Our Insights

Permitting Process Realities: How to Avoid Project-Derailing Misconceptions

September 4, 2019

By Yoni Melchert, Architectural Department Manager and Wes Steele, Senior Architect
Facilities Division, POWER Engineers, Inc.

BEST PERMITTING PROCESS PRACTICES: Start early and be proactive

You have a new construction project to complete. You’ve found the ideal engineering firm to design it, a contractor to build it and the project is ready to move forward.

You can now head to the permitting office, write a big, fat check and purchase your construction permit. Right?

Not quite.

People often think the permitting process is more straightforward than it actually is. Below, we’ve highlighted some common misconceptions about the process and what you should know going into a new project.

Misconception #1: Getting a permit (construction, building, environmental, etc.) is an easy transaction like buying something from a store.

 Reality: Permitting is, first and foremost, a process. Just like you must pour your building’s foundation before you can start putting up walls, you must also lay groundwork for your permits.

Knowing the authority having jurisdiction (AHJ) (which can comprise several entities), what its requirements are and the processes it employs can help you set realistic schedules and expectations.

Being proactive about learning your project-specific process is the best approach when it comes to permitting.

Misconception #2: We did the same thing at another facility and it got approved, so we don’t need to change anything for this new location.

Reality: Different parts of the country (or even neighboring communities) can have vastly different requirements for permitting.

Determining and understanding regional differences is crucial to your project. While you should use lessons learned from previous projects, new work should be freshly evaluated for local zoning and code issues.

Misconception #3: We can figure out the permitting piece when we’re ready for construction.

Reality: Incorporating permitting review and approvals into the design process can help prevent some very costly mistakes. These errors can include overlooking or not properly accounting for federal, local or AHJ codes, restrictions and amendments.

As an example, as you go through the construction permit process, you may find out you need an environmental permit that could take up to a year to be approved.

To address this issue, don’t avoid the AHJ! Set up a preapplication meeting to review AHJ processes and requirements so they can be incorporated into the construction documents and project schedule.

Misconception #4: We submitted for our permit, so construction can commence.

Reality: Until you’ve pulled your permits, construction is unable to begin. If you haven’t proactively researched and incorporated AHJ requirements into your construction documents, the permitting process can be extended significantly.

Delays in securing your project permit can significantly impact your finances as well as your construction and operation schedules. Your contractor may not be able to retain its subcontractors if your permit is delayed, leading to subcontractor remobilization, higher costs and extended schedules.

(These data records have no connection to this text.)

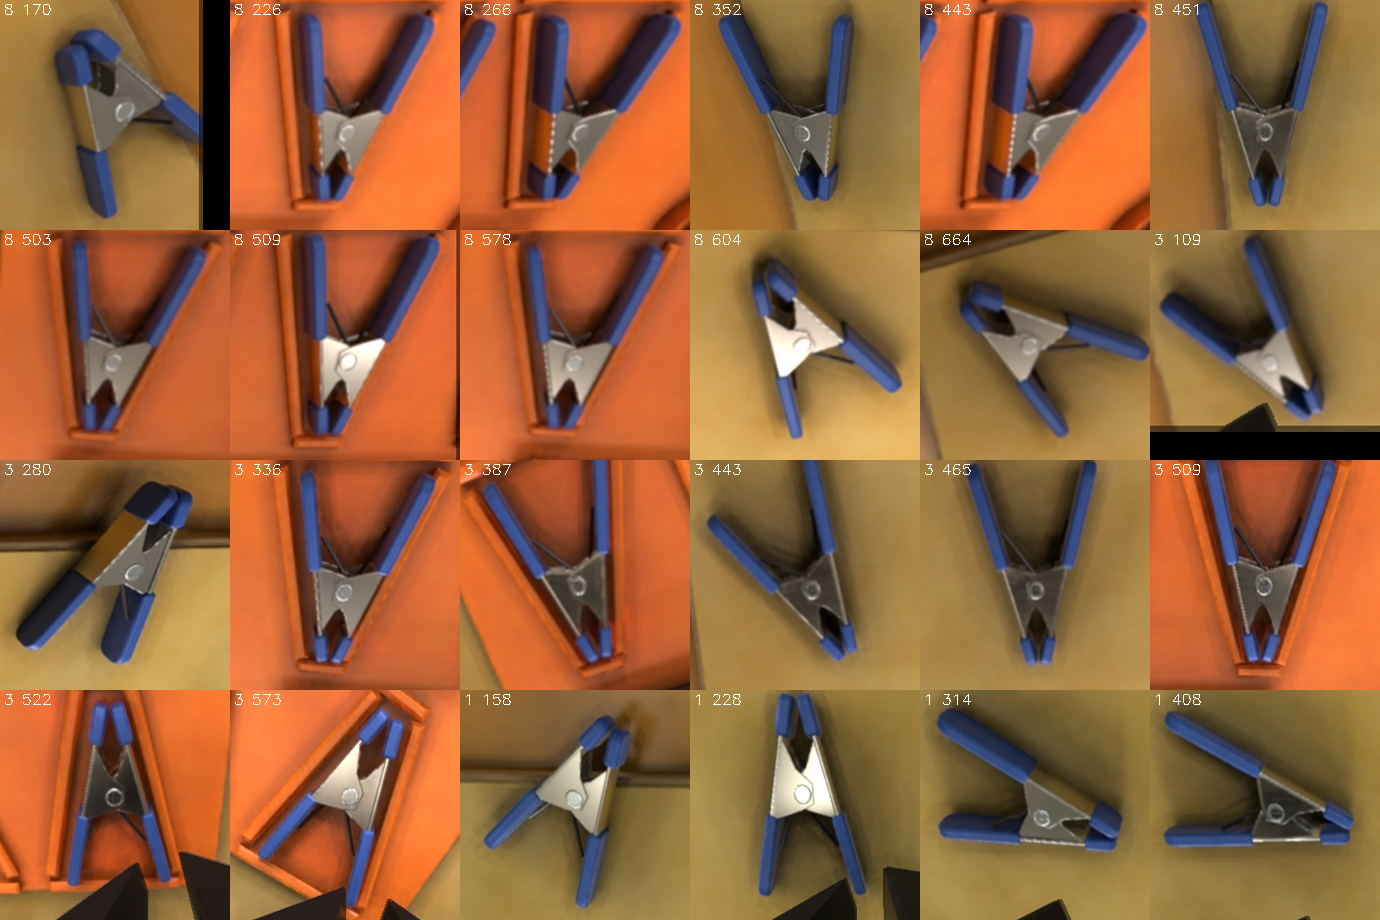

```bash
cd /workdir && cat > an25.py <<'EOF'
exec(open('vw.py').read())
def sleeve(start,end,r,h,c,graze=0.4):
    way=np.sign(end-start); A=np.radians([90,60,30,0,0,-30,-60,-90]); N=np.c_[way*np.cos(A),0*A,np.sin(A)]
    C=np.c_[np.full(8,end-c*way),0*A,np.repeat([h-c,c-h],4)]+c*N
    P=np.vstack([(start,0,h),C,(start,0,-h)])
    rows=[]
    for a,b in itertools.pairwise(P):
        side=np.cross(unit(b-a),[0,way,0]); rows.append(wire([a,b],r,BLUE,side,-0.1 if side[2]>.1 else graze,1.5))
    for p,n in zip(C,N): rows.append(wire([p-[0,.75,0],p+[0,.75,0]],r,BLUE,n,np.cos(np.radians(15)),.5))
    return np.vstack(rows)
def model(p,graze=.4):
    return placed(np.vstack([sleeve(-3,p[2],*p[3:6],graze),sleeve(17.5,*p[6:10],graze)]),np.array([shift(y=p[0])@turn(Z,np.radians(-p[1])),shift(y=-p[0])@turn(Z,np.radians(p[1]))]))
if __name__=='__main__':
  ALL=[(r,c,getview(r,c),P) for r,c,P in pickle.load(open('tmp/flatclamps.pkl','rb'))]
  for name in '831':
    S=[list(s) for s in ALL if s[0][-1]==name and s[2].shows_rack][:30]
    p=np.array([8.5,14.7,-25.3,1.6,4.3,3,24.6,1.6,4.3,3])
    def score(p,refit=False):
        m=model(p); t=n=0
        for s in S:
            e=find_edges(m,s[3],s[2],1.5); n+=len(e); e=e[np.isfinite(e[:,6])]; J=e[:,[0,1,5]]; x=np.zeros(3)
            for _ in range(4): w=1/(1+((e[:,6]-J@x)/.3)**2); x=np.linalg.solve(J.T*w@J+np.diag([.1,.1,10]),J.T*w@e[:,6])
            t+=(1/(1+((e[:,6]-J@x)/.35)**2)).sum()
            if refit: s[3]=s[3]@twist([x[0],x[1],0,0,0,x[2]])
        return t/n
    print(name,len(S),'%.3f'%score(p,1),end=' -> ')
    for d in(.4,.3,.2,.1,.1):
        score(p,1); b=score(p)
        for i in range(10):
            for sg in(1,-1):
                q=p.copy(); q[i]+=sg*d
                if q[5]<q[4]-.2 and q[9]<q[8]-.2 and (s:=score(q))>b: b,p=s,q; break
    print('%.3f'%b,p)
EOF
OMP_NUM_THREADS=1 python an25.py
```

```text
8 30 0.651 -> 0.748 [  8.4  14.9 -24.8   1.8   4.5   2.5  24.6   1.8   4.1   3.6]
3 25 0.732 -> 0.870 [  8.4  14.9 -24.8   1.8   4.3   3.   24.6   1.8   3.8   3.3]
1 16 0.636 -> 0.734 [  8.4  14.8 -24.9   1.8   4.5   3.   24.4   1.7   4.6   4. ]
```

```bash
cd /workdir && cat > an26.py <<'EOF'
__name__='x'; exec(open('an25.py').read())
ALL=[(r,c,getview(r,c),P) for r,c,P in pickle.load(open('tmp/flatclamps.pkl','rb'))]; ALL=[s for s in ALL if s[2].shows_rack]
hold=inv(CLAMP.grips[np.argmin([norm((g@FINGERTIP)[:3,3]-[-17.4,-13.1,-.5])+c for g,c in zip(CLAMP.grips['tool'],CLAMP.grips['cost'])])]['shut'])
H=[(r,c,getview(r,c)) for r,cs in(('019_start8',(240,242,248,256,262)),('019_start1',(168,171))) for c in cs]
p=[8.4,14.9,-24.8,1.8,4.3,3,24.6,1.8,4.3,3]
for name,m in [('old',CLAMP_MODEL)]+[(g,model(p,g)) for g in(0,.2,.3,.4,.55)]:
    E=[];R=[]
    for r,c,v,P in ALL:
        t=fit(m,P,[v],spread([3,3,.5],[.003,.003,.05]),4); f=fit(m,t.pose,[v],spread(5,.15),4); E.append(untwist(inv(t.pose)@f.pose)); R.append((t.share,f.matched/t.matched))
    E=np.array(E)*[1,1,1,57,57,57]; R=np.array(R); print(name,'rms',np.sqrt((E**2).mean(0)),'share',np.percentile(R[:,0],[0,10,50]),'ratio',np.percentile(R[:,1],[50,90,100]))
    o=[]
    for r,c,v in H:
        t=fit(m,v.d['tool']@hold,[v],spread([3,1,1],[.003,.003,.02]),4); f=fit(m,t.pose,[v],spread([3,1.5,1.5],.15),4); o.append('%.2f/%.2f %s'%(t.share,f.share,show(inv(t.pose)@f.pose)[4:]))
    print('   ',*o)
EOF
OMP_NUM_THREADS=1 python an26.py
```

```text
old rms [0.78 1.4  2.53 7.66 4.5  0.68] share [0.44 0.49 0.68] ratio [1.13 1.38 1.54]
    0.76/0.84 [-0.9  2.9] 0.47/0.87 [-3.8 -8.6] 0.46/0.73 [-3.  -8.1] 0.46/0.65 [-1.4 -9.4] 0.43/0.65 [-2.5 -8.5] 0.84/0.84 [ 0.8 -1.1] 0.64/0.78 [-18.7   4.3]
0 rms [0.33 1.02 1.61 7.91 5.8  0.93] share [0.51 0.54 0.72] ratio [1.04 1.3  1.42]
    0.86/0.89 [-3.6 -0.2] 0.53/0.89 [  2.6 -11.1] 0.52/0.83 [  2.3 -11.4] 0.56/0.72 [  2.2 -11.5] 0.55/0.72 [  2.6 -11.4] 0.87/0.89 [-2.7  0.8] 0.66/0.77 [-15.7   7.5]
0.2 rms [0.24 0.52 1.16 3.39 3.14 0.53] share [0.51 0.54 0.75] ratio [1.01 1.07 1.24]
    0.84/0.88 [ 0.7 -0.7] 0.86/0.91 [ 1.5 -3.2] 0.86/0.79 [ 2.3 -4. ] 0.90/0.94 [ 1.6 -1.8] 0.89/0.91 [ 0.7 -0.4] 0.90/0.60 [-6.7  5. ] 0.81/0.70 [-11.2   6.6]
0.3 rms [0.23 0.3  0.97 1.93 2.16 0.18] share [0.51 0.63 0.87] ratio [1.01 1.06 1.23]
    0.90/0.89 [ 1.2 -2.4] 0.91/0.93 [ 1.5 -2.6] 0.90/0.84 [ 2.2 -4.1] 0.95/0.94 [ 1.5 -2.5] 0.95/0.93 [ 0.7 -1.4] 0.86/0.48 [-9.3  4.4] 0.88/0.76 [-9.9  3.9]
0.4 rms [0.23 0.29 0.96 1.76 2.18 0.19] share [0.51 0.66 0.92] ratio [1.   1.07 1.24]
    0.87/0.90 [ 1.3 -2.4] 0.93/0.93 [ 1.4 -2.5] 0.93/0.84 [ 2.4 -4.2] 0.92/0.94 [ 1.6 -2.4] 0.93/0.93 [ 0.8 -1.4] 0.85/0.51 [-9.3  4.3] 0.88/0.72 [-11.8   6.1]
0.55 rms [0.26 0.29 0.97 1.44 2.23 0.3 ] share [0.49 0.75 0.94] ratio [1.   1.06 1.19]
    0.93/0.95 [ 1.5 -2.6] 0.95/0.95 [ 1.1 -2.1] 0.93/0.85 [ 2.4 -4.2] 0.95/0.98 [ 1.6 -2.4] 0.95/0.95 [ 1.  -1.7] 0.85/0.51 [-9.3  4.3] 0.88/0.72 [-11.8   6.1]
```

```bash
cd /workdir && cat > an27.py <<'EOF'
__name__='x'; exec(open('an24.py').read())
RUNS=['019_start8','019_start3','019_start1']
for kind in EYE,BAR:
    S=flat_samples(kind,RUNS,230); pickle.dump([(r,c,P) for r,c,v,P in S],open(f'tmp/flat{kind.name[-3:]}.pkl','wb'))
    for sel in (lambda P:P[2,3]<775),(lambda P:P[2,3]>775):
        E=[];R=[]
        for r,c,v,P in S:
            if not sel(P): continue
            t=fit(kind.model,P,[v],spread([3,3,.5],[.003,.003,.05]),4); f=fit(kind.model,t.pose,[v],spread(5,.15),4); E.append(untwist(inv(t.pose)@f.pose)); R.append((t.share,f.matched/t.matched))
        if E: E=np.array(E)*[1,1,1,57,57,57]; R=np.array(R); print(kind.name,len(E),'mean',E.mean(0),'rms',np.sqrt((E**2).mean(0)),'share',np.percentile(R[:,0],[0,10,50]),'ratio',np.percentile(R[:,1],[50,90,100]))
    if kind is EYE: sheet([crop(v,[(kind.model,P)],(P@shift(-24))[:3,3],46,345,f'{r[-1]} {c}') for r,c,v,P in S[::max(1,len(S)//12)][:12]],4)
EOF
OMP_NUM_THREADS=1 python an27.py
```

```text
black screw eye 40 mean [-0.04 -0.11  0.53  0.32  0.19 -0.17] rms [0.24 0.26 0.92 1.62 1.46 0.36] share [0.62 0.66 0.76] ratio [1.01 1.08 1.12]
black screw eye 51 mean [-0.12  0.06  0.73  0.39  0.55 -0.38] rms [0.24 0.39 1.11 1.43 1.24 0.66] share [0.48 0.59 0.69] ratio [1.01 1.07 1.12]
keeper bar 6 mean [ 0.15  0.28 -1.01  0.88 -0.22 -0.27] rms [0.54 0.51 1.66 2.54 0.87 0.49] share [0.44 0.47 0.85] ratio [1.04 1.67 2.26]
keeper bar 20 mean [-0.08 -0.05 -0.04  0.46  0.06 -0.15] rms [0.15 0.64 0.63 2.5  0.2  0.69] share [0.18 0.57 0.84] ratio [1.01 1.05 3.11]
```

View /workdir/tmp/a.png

As a result, you will pay more for your project and suffer lost revenue from a late startup.

Misconception #5: Once we have a permit, we can make changes at will. 

Reality: Changes to the project must be resubmitted to and reapproved by the AHJ.

This resubmittal and approval process is critical when it comes to AHJ construction inspections.

When inspectors visit a project site, they’ll only inspect the work that’s been performed against the AHJ-approved permit documents. If a discrepancy is found between the construction and permit documents, work on your project may be shut down. This project delay will last until the permit documents are updated, submitted and reapproved.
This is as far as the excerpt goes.